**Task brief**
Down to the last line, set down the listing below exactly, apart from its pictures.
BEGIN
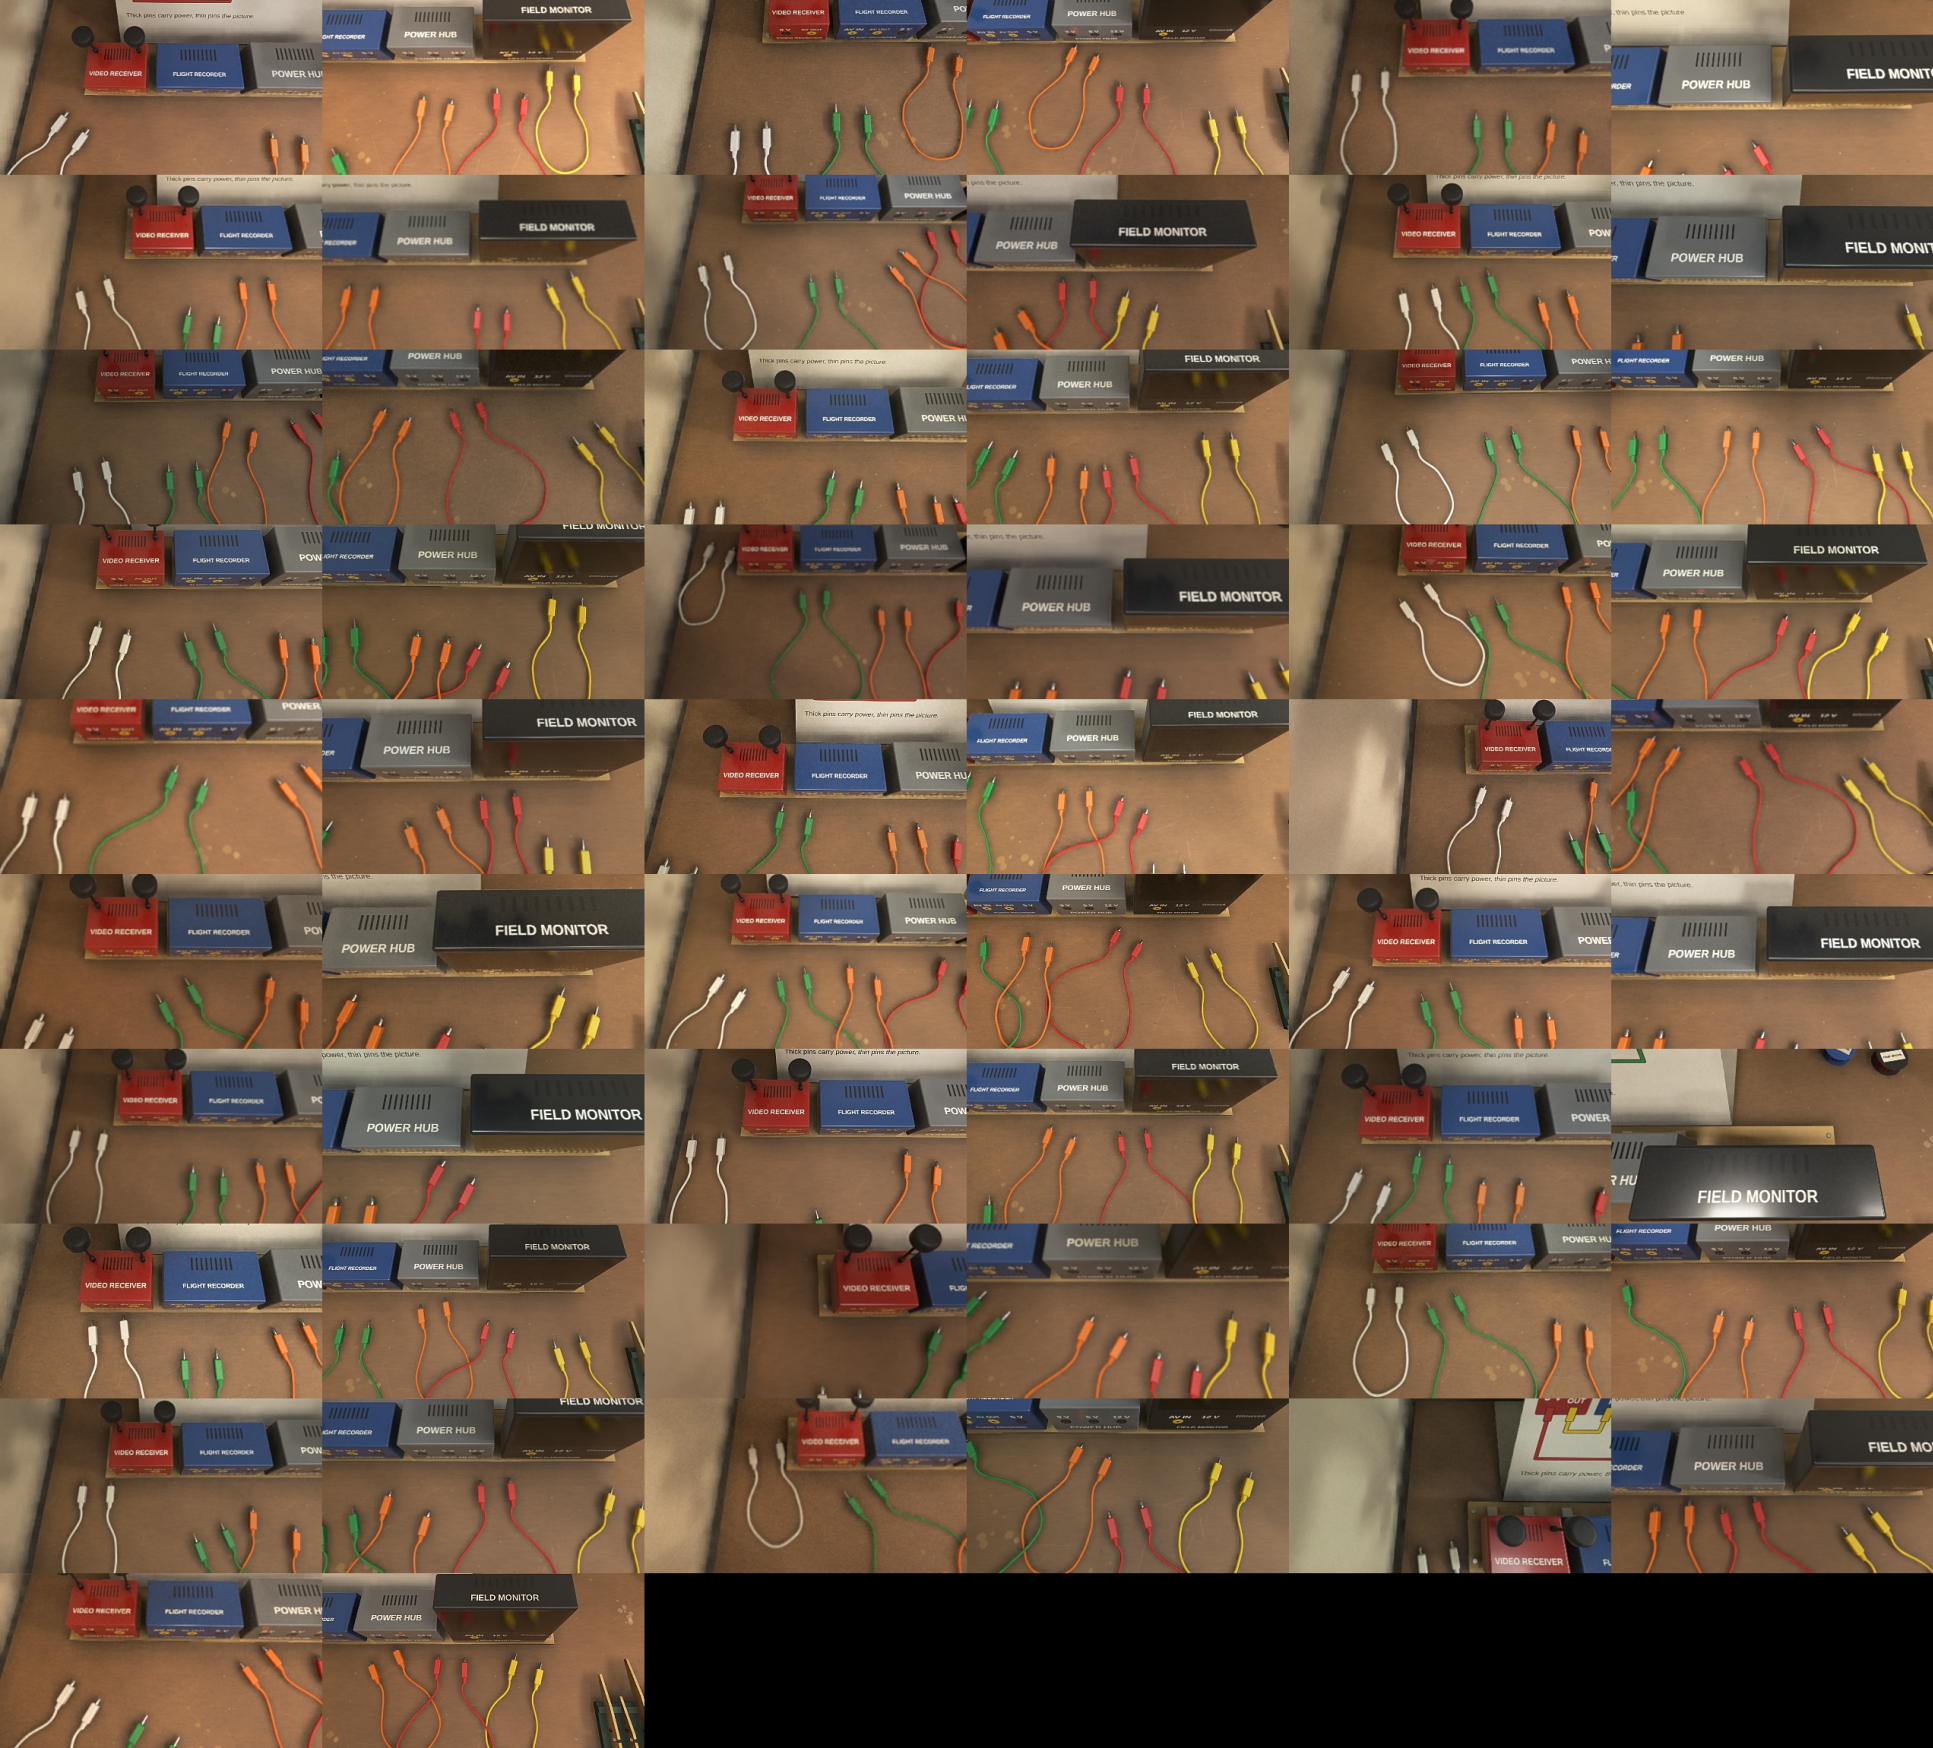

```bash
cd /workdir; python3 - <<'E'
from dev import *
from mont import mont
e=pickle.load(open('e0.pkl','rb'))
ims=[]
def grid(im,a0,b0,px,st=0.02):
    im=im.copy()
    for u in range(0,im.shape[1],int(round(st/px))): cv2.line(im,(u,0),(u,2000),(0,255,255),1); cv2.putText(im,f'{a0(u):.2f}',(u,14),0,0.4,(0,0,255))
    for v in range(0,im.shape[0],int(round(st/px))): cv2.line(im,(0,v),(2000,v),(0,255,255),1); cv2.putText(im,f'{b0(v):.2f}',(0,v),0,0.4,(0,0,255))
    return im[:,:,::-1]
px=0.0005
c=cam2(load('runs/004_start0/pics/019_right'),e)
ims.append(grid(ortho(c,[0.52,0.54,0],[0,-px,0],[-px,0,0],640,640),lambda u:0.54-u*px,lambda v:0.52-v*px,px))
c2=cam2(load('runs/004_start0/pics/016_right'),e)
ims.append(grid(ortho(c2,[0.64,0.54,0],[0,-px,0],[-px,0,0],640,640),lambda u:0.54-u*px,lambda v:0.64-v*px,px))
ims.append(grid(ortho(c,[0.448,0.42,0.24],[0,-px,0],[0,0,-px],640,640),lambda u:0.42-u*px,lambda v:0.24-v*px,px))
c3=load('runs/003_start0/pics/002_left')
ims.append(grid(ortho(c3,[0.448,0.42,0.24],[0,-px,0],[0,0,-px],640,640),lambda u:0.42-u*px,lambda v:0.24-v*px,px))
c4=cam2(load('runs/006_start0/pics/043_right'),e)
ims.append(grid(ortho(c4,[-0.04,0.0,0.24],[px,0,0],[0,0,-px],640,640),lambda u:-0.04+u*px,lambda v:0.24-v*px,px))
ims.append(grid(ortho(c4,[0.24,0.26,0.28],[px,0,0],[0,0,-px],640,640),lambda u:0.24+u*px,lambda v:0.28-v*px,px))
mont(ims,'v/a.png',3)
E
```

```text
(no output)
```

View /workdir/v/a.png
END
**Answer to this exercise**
```bash
cd /workdir; python3 - <<'E'
from dev import *
from mont import mont
e=pickle.load(open('e0.pkl','rb'))
ims=[]
def grid(im,a0,b0,px,st=0.02):
    im=im.copy()
    for u in range(0,im.shape[1],int(round(st/px))): cv2.line(im,(u,0),(u,2000),(0,255,255),1); cv2.putText(im,f'{a0(u):.2f}',(u,14),0,0.4,(0,0,255))
    for v in range(0,im.shape[0],int(round(st/px))): cv2.line(im,(0,v),(2000,v),(0,255,255),1); cv2.putText(im,f'{b0(v):.2f}',(0,v),0,0.4,(0,0,255))
    return im[:,:,::-1]
px=0.0005
c=cam2(load('runs/004_start0/pics/019_right'),e)
ims.append(grid(ortho(c,[0.52,0.54,0],[0,-px,0],[-px,0,0],640,640),lambda u:0.54-u*px,lambda v:0.52-v*px,px))
c2=cam2(load('runs/004_start0/pics/016_right'),e)
ims.append(grid(ortho(c2,[0.64,0.54,0],[0,-px,0],[-px,0,0],640,640),lambda u:0.54-u*px,lambda v:0.64-v*px,px))
ims.append(grid(ortho(c,[0.448,0.42,0.24],[0,-px,0],[0,0,-px],640,640),lambda u:0.42-u*px,lambda v:0.24-v*px,px))
c3=load('runs/003_start0/pics/002_left')
ims.append(grid(ortho(c3,[0.448,0.42,0.24],[0,-px,0],[0,0,-px],640,640),lambda u:0.42-u*px,lambda v:0.24-v*px,px))
c4=cam2(load('runs/006_start0/pics/043_right'),e)
ims.append(grid(ortho(c4,[-0.04,0.0,0.24],[px,0,0],[0,0,-px],640,640),lambda u:-0.04+u*px,lambda v:0.24-v*px,px))
ims.append(grid(ortho(c4,[0.24,0.26,0.28],[px,0,0],[0,0,-px],640,640),lambda u:0.24+u*px,lambda v:0.28-v*px,px))
mont(ims,'v/a.png',3)
E
```

```text
(no output)
```

View /workdir/v/a.png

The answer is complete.